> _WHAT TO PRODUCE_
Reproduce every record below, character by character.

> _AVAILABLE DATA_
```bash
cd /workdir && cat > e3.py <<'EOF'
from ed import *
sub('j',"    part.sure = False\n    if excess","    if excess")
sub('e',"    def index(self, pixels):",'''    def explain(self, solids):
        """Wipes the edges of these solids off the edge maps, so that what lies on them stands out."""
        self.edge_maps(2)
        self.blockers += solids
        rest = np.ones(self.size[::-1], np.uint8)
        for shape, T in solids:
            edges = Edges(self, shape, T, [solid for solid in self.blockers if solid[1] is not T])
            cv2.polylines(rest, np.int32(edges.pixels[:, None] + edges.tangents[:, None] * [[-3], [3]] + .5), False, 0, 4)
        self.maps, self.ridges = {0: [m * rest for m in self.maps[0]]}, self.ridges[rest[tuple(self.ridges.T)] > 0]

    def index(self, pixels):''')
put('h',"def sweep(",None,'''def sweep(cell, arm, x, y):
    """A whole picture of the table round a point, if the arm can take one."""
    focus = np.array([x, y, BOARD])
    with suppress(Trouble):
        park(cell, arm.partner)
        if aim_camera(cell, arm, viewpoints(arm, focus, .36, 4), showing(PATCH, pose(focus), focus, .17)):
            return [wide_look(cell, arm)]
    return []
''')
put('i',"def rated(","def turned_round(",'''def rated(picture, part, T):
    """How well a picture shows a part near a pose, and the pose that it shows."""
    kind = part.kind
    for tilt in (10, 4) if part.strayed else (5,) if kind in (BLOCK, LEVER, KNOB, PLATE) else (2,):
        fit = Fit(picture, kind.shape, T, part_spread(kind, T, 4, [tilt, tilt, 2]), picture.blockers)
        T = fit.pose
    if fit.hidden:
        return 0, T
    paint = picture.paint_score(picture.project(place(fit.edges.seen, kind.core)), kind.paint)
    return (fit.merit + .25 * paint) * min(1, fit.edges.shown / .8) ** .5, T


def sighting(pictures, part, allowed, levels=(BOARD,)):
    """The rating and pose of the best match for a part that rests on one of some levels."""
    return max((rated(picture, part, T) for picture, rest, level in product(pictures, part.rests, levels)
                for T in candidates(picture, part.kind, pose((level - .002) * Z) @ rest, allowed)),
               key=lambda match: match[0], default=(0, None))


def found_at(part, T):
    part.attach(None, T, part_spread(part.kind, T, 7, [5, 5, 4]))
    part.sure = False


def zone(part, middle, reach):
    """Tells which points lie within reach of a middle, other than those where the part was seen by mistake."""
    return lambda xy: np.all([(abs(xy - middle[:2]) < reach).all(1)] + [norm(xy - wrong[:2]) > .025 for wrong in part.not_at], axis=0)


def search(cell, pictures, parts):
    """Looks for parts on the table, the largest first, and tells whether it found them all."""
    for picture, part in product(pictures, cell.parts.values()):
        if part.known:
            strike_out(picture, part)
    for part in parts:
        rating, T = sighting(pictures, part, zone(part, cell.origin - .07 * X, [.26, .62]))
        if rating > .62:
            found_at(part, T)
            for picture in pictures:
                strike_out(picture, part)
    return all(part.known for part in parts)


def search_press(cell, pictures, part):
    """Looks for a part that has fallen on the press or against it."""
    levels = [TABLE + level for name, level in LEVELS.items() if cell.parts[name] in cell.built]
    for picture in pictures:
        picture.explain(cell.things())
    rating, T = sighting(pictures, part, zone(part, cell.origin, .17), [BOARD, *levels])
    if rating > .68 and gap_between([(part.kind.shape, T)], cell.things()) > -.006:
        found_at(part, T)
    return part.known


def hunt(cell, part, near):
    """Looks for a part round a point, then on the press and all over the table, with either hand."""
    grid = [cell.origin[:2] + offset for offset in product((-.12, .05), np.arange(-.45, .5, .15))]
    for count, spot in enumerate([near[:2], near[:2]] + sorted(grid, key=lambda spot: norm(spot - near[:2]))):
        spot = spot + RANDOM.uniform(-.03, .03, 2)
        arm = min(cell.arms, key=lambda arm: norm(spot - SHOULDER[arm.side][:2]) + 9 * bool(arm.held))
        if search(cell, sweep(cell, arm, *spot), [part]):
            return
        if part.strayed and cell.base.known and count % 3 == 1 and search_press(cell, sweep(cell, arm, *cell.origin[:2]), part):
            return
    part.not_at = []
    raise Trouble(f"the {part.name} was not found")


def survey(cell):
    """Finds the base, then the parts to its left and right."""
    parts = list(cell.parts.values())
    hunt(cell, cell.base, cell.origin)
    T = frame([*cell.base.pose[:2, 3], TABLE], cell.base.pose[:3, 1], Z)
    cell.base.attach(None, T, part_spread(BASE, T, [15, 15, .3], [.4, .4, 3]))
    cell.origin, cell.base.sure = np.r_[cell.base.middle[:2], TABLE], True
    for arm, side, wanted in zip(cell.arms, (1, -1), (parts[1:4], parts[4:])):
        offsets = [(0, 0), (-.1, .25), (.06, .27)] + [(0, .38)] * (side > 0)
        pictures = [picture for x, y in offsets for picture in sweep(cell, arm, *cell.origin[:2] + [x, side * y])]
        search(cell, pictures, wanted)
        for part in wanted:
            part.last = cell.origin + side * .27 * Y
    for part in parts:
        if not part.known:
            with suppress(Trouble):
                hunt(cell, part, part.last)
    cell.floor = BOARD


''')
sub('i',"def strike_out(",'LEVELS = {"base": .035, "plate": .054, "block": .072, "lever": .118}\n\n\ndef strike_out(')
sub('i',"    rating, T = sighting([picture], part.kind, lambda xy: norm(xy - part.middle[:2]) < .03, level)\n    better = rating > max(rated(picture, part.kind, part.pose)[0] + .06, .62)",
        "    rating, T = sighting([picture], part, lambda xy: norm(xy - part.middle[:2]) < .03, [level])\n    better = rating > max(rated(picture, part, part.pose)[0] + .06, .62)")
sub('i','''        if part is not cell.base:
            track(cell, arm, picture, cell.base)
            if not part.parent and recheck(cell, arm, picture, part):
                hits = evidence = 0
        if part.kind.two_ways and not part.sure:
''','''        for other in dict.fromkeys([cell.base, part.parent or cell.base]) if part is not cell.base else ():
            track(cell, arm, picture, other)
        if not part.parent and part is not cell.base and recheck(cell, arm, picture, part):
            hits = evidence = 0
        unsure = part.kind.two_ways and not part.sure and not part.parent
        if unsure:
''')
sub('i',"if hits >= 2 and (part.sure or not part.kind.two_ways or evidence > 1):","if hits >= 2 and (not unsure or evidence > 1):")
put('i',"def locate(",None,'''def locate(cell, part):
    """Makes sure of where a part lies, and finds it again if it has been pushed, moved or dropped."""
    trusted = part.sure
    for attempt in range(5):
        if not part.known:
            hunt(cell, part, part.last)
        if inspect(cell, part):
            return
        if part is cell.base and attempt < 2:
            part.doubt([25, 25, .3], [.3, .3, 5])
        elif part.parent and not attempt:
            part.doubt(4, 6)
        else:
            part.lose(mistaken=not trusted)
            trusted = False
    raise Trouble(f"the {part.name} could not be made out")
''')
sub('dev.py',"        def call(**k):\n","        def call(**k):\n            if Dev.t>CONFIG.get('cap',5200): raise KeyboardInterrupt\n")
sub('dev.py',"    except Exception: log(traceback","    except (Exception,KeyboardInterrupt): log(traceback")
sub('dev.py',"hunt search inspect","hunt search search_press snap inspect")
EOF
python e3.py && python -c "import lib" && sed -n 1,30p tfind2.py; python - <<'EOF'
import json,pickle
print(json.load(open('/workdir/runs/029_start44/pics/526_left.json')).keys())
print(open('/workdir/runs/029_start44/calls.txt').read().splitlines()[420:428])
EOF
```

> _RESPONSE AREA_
```bash
cd /workdir && cat > e3.py <<'EOF'
from ed import *
sub('j',"    part.sure = False\n    if excess","    if excess")
sub('e',"    def index(self, pixels):",'''    def explain(self, solids):
        """Wipes the edges of these solids off the edge maps, so that what lies on them stands out."""
        self.edge_maps(2)
        self.blockers += solids
        rest = np.ones(self.size[::-1], np.uint8)
        for shape, T in solids:
            edges = Edges(self, shape, T, [solid for solid in self.blockers if solid[1] is not T])
            cv2.polylines(rest, np.int32(edges.pixels[:, None] + edges.tangents[:, None] * [[-3], [3]] + .5), False, 0, 4)
        self.maps, self.ridges = {0: [m * rest for m in self.maps[0]]}, self.ridges[rest[tuple(self.ridges.T)] > 0]

    def index(self, pixels):''')
put('h',"def sweep(",None,'''def sweep(cell, arm, x, y):
    """A whole picture of the table round a point, if the arm can take one."""
    focus = np.array([x, y, BOARD])
    with suppress(Trouble):
        park(cell, arm.partner)
        if aim_camera(cell, arm, viewpoints(arm, focus, .36, 4), showing(PATCH, pose(focus), focus, .17)):
            return [wide_look(cell, arm)]
    return []
''')
put('i',"def rated(","def turned_round(",'''def rated(picture, part, T):
    """How well a picture shows a part near a pose, and the pose that it shows."""
    kind = part.kind
    for tilt in (10, 4) if part.strayed else (5,) if kind in (BLOCK, LEVER, KNOB, PLATE) else (2,):
        fit = Fit(picture, kind.shape, T, part_spread(kind, T, 4, [tilt, tilt, 2]), picture.blockers)
        T = fit.pose
    if fit.hidden:
        return 0, T
    paint = picture.paint_score(picture.project(place(fit.edges.seen, kind.core)), kind.paint)
    return (fit.merit + .25 * paint) * min(1, fit.edges.shown / .8) ** .5, T


def sighting(pictures, part, allowed, levels=(BOARD,)):
    """The rating and pose of the best match for a part that rests on one of some levels."""
    return max((rated(picture, part, T) for picture, rest, level in product(pictures, part.rests, levels)
                for T in candidates(picture, part.kind, pose((level - .002) * Z) @ rest, allowed)),
               key=lambda match: match[0], default=(0, None))


def found_at(part, T):
    part.attach(None, T, part_spread(part.kind, T, 7, [5, 5, 4]))
    part.sure = False


def zone(part, middle, reach):
    """Tells which points lie within reach of a middle, other than those where the part was seen by mistake."""
    return lambda xy: np.all([(abs(xy - middle[:2]) < reach).all(1)] + [norm(xy - wrong[:2]) > .025 for wrong in part.not_at], axis=0)


def search(cell, pictures, parts):
    """Looks for parts on the table, the largest first, and tells whether it found them all."""
    for picture, part in product(pictures, cell.parts.values()):
        if part.known:
            strike_out(picture, part)
    for part in parts:
        rating, T = sighting(pictures, part, zone(part, cell.origin - .07 * X, [.26, .62]))
        if rating > .62:
            found_at(part, T)
            for picture in pictures:
                strike_out(picture, part)
    return all(part.known for part in parts)


def search_press(cell, pictures, part):
    """Looks for a part that has fallen on the press or against it."""
    levels = [TABLE + level for name, level in LEVELS.items() if cell.parts[name] in cell.built]
    for picture in pictures:
        picture.explain(cell.things())
    rating, T = sighting(pictures, part, zone(part, cell.origin, .17), [BOARD, *levels])
    if rating > .68 and gap_between([(part.kind.shape, T)], cell.things()) > -.006:
        found_at(part, T)
    return part.known


def hunt(cell, part, near):
    """Looks for a part round a point, then on the press and all over the table, with either hand."""
    grid = [cell.origin[:2] + offset for offset in product((-.12, .05), np.arange(-.45, .5, .15))]
    for count, spot in enumerate([near[:2], near[:2]] + sorted(grid, key=lambda spot: norm(spot - near[:2]))):
        spot = spot + RANDOM.uniform(-.03, .03, 2)
        arm = min(cell.arms, key=lambda arm: norm(spot - SHOULDER[arm.side][:2]) + 9 * bool(arm.held))
        if search(cell, sweep(cell, arm, *spot), [part]):
            return
        if part.strayed and cell.base.known and count % 3 == 1 and search_press(cell, sweep(cell, arm, *cell.origin[:2]), part):
            return
    part.not_at = []
    raise Trouble(f"the {part.name} was not found")


def survey(cell):
    """Finds the base, then the parts to its left and right."""
    parts = list(cell.parts.values())
    hunt(cell, cell.base, cell.origin)
    T = frame([*cell.base.pose[:2, 3], TABLE], cell.base.pose[:3, 1], Z)
    cell.base.attach(None, T, part_spread(BASE, T, [15, 15, .3], [.4, .4, 3]))
    cell.origin, cell.base.sure = np.r_[cell.base.middle[:2], TABLE], True
    for arm, side, wanted in zip(cell.arms, (1, -1), (parts[1:4], parts[4:])):
        offsets = [(0, 0), (-.1, .25), (.06, .27)] + [(0, .38)] * (side > 0)
        pictures = [picture for x, y in offsets for picture in sweep(cell, arm, *cell.origin[:2] + [x, side * y])]
        search(cell, pictures, wanted)
        for part in wanted:
            part.last = cell.origin + side * .27 * Y
    for part in parts:
        if not part.known:
            with suppress(Trouble):
                hunt(cell, part, part.last)
    cell.floor = BOARD


''')
sub('i',"def strike_out(",'LEVELS = {"base": .035, "plate": .054, "block": .072, "lever": .118}\n\n\ndef strike_out(')
sub('i',"    rating, T = sighting([picture], part.kind, lambda xy: norm(xy - part.middle[:2]) < .03, level)\n    better = rating > max(rated(picture, part.kind, part.pose)[0] + .06, .62)",
        "    rating, T = sighting([picture], part, lambda xy: norm(xy - part.middle[:2]) < .03, [level])\n    better = rating > max(rated(picture, part, part.pose)[0] + .06, .62)")
sub('i','''        if part is not cell.base:
            track(cell, arm, picture, cell.base)
            if not part.parent and recheck(cell, arm, picture, part):
                hits = evidence = 0
        if part.kind.two_ways and not part.sure:
''','''        for other in dict.fromkeys([cell.base, part.parent or cell.base]) if part is not cell.base else ():
            track(cell, arm, picture, other)
        if not part.parent and part is not cell.base and recheck(cell, arm, picture, part):
            hits = evidence = 0
        unsure = part.kind.two_ways and not part.sure and not part.parent
        if unsure:
''')
sub('i',"if hits >= 2 and (part.sure or not part.kind.two_ways or evidence > 1):","if hits >= 2 and (not unsure or evidence > 1):")
put('i',"def locate(",None,'''def locate(cell, part):
    """Makes sure of where a part lies, and finds it again if it has been pushed, moved or dropped."""
    trusted = part.sure
    for attempt in range(5):
        if not part.known:
            hunt(cell, part, part.last)
        if inspect(cell, part):
            return
        if part is cell.base and attempt < 2:
            part.doubt([25, 25, .3], [.3, .3, 5])
        elif part.parent and not attempt:
            part.doubt(4, 6)
        else:
            part.lose(mistaken=not trusted)
            trusted = False
    raise Trouble(f"the {part.name} could not be made out")
''')
sub('dev.py',"        def call(**k):\n","        def call(**k):\n            if Dev.t>CONFIG.get('cap',5200): raise KeyboardInterrupt\n")
sub('dev.py',"    except Exception: log(traceback","    except (Exception,KeyboardInterrupt): log(traceback")
sub('dev.py',"hunt search inspect","hunt search search_press snap inspect")
EOF
python e3.py && python -c "import lib" && sed -n 1,30p tfind2.py; python - <<'EOF'
import json,pickle
print(json.load(open('/workdir/runs/029_start44/pics/526_left.json')).keys())
print(open('/workdir/runs/029_start44/calls.txt').read().splitlines()[420:428])
EOF
```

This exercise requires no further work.